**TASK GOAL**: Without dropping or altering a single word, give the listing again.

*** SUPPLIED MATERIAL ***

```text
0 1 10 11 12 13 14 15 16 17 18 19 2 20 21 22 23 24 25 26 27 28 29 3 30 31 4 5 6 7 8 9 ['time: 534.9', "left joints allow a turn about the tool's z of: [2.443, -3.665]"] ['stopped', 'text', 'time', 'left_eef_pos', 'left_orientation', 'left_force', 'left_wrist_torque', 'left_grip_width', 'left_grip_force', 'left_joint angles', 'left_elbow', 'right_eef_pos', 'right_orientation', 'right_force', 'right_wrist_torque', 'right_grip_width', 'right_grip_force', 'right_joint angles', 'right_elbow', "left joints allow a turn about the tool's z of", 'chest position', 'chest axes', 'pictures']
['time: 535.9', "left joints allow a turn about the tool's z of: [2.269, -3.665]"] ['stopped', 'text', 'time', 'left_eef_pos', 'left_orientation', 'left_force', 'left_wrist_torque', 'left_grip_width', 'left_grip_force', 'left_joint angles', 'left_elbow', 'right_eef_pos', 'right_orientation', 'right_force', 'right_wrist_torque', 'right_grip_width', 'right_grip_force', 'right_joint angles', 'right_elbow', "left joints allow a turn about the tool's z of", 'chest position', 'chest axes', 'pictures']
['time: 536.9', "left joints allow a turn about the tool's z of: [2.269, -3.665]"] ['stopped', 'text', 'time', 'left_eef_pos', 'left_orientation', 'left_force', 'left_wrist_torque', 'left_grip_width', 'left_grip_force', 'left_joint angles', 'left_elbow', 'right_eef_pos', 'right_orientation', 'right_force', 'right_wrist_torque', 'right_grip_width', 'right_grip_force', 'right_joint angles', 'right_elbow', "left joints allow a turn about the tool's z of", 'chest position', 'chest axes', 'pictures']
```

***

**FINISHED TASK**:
```text
0 1 10 11 12 13 14 15 16 17 18 19 2 20 21 22 23 24 25 26 27 28 29 3 30 31 4 5 6 7 8 9 ['time: 534.9', "left joints allow a turn about the tool's z of: [2.443, -3.665]"] ['stopped', 'text', 'time', 'left_eef_pos', 'left_orientation', 'left_force', 'left_wrist_torque', 'left_grip_width', 'left_grip_force', 'left_joint angles', 'left_elbow', 'right_eef_pos', 'right_orientation', 'right_force', 'right_wrist_torque', 'right_grip_width', 'right_grip_force', 'right_joint angles', 'right_elbow', "left joints allow a turn about the tool's z of", 'chest position', 'chest axes', 'pictures']
['time: 535.9', "left joints allow a turn about the tool's z of: [2.269, -3.665]"] ['stopped', 'text', 'time', 'left_eef_pos', 'left_orientation', 'left_force', 'left_wrist_torque', 'left_grip_width', 'left_grip_force', 'left_joint angles', 'left_elbow', 'right_eef_pos', 'right_orientation', 'right_force', 'right_wrist_torque', 'right_grip_width', 'right_grip_force', 'right_joint angles', 'right_elbow', "left joints allow a turn about the tool's z of", 'chest position', 'chest axes', 'pictures']
['time: 536.9', "left joints allow a turn about the tool's z of: [2.269, -3.665]"] ['stopped', 'text', 'time', 'left_eef_pos', 'left_orientation', 'left_force', 'left_wrist_torque', 'left_grip_width', 'left_grip_force', 'left_joint angles', 'left_elbow', 'right_eef_pos', 'right_orientation', 'right_force', 'right_wrist_torque', 'right_grip_width', 'right_grip_force', 'right_joint angles', 'right_elbow', "left joints allow a turn about the tool's z of", 'chest position', 'chest axes', 'pictures']
```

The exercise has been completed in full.